On Thu, Oct 22, 2015 at 9:00 AM, Conor Fennell <conorapa...@gmail.com>
wrote:

> Hi,
>
> Firstly want to say a big thanks to Cody for contributing the kafka
> direct stream.
>
> I have been using the receiver based approach for months but the
> direct stream is a much better solution for my use case.
>
> The job in question is now ported over to the direct stream doing
> idempotent outputs to Cassandra and outputting to kafka.
> I am also saving the offsets to Cassandra.
>
> But unfortunately I am sporadically getting the error below.
> It recovers and continues but gives a large spike in the processing
> delay. And it can happen in every 3 or 4 batches.
> I still have other receiver jobs running and they never throw these
> exceptions.
>
> I would be very appreciative for any direction and I can happily
> provide more detail.
>
> Thanks,
> Conor
>
> 15/10/22 13:30:00 INFO spark.CacheManager: Partition rdd_1528_0 not
> found, computing it
> 15/10/22 13:30:00 INFO kafka.KafkaRDD: Computing topic events,
> partition 0 offsets 13630747 -> 13633001
> 15/10/22 13:30:00 INFO utils.VerifiableProperties: Verifying properties
> 15/10/22 13:30:00 INFO utils.VerifiableProperties: Property group.id
> is overridden to
> 15/10/22 13:30:00 INFO utils.VerifiableProperties: Property
> zookeeper.connect is overridden to
> 15/10/22 13:30:30 INFO consumer.SimpleConsumer: Reconnect due to
> socket error: java.nio.channels.ClosedChannelException
> 15/10/22 13:31:00 ERROR executor.Executor: Exception in task 0.0 in
> stage 654.0 (TID 5242)
> java.nio.channels.ClosedChannelException
> at kafka.network.BlockingChannel.send(BlockingChannel.scala:100)

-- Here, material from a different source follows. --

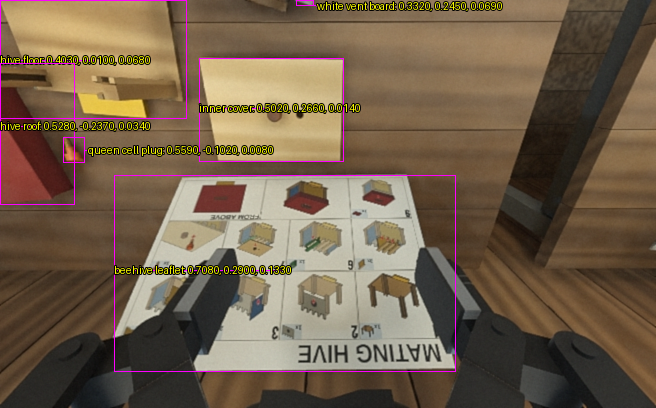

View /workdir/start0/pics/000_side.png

> at kafka.consumer.SimpleConsumer.liftedTree1$1(SimpleConsumer.scala:78)
> at
> kafka.consumer.SimpleConsumer.kafka$consumer$SimpleConsumer$$sendRequest(SimpleConsumer.scala:68)
> at
> kafka.consumer.SimpleConsumer$$anonfun$fetch$1$$anonfun$apply$mcV$sp$1.apply$mcV$sp(SimpleConsumer.scala:112)
> at
> kafka.consumer.SimpleConsumer$$anonfun$fetch$1$$anonfun$apply$mcV$sp$1.apply(SimpleConsumer.scala:112)
> at
> kafka.consumer.SimpleConsumer$$anonfun$fetch$1$$anonfun$apply$mcV$sp$1.apply(SimpleConsumer.scala:112)
> at kafka.metrics.KafkaTimer.time(KafkaTimer.scala:33)
> at
> kafka.consumer.SimpleConsumer$$anonfun$fetch$1.apply$mcV$sp(SimpleConsumer.scala:111)
> at
> kafka.consumer.SimpleConsumer$$anonfun$fetch$1.apply(SimpleConsumer.scala:111)
> at
> kafka.consumer.SimpleConsumer$$anonfun$fetch$1.apply(SimpleConsumer.scala:111)
> at kafka.metrics.KafkaTimer.time(KafkaTimer.scala:33)
> at kafka.consumer.SimpleConsumer.fetch(SimpleConsumer.scala:110)
> at
> org.apache.spark.streaming.kafka.KafkaRDD$KafkaRDDIterator.fetchBatch(KafkaRDD.scala:192)
> at
> org.apache.spark.streaming.kafka.KafkaRDD$KafkaRDDIterator.getNext(KafkaRDD.scala:208)
> at org.apache.spark.util.NextIterator.hasNext(NextIterator.scala:71)
> at scala.collection.Iterator$$anon$11.hasNext(Iterator.scala:327)
> at scala.collection.Iterator$$anon$11.hasNext(Iterator.scala:327)
> at org.apache.spark.storage.MemoryStore.unrollSafely(MemoryStore.scala:277)
> at org.apache.spark.CacheManager.putInBlockManager(CacheManager.scala:171)
> at org.apache.spark.CacheManager.getOrCompute(CacheManager.scala:78)
> at org.apache.spark.rdd.RDD.iterator(RDD.scala:262)
> at org.apache.spark.rdd.MapPartitionsRDD.compute(MapPartitionsRDD.scala:38)
> at org.apache.spark.rdd.RDD.computeOrReadCheckpoint(RDD.scala:297)
> at org.apache.spark.rdd.RDD.iterator(RDD.scala:264)
> at org.apache.spark.rdd.MapPartitionsRDD.compute(MapPartitionsRDD.scala:38)
> at org.apache.spark.rdd.RDD.computeOrReadCheckpoint(RDD.scala:297)
> at org.apache.spark.rdd.RDD.iterator(RDD.scala:264)
> at
> org.apache.spark.scheduler.ShuffleMapTask.runTask(ShuffleMapTask.scala:73)
> at
> org.apache.spark.scheduler.ShuffleMapTask.runTask(ShuffleMapTask.scala:41)
> at org.apache.spark.scheduler.Task.run(Task.scala:88)
> at org.apache.spark.executor.Executor$TaskRunner.run(Executor.scala:214)
> at
> java.util.concurrent.ThreadPoolExecutor.runWorker(ThreadPoolExecutor.java:1145)
> at
> java.util.concurrent.ThreadPoolExecutor$Worker.run(ThreadPoolExecutor.java:615)
> at java.lang.Thread.run(Thread.java:745)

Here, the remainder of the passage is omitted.